Read The New Mammoth Book of Pulp Fiction Online
Authors: Maxim Jakubowski
I killed a few more minutes worrying about that and I had the answer. Maybe not
the
answer, but at least an answer that made sense. Maybe I was just mildly cockeyed, but this off-the-cuff figuring I’d been doing
did
seem to be getting somewhere.
It was possible, I reasoned, that Mame hadn’t been the first person through whom Gonzales had tried to make a contact. He could have approached another junkie on the same deal, but one who refused to tell him her contact. Her? It didn’t have to be a woman, but Mame had been a woman and that made me think he’d been working that way. Say that he’d wandered around B-joints until he spotted a B-girl as an addict; he could get her in a booth and try to get information from her. She could have stalled him or turned him down. Stalled him, most likely, making a phone call or two to see if she could get hold of a dealer for him, but tipping off her boyfriend instead. Killing time enough for her boyfriend to be ready outside, then telling Gonzales she couldn’t make a contact for him.

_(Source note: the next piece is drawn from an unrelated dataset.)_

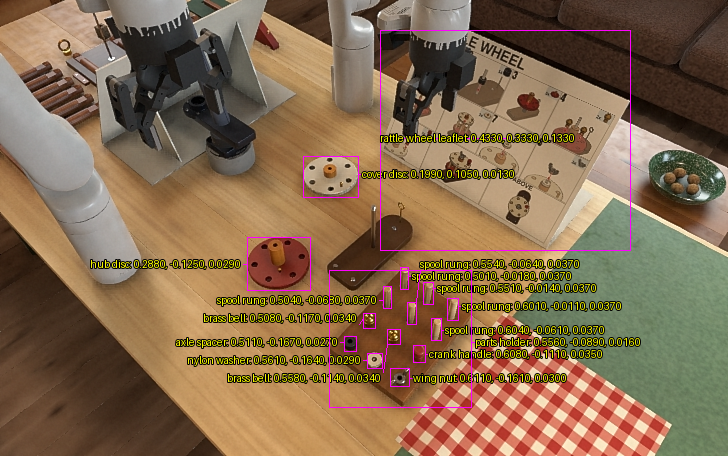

And if any of that had sounded suspicious to Gonzales he would have been more careful the second try, with Mame. He’d get her to her room on the obvious pretext, make sure they were alone and hadn’t been followed before he opened up. Only, between The Best Chance and Mame’s room, he must have discovered that they were being followed.
Sure, it all fitted. But what good did it do me?
Sure, it was logical. It made a complete and perfect picture, but it was all guesswork, nothing to go to the cops with. Even if they believed me eventually and could verify my guesses in the long run, I’d be getting myself and Billie the Kid into plenty of trouble in the short run. And like as not enough bad publicity – my relations with Billie would surely come out, and Billie’s occupation – to have my father’s clients in Chicago decide I wasn’t fit to handle their business.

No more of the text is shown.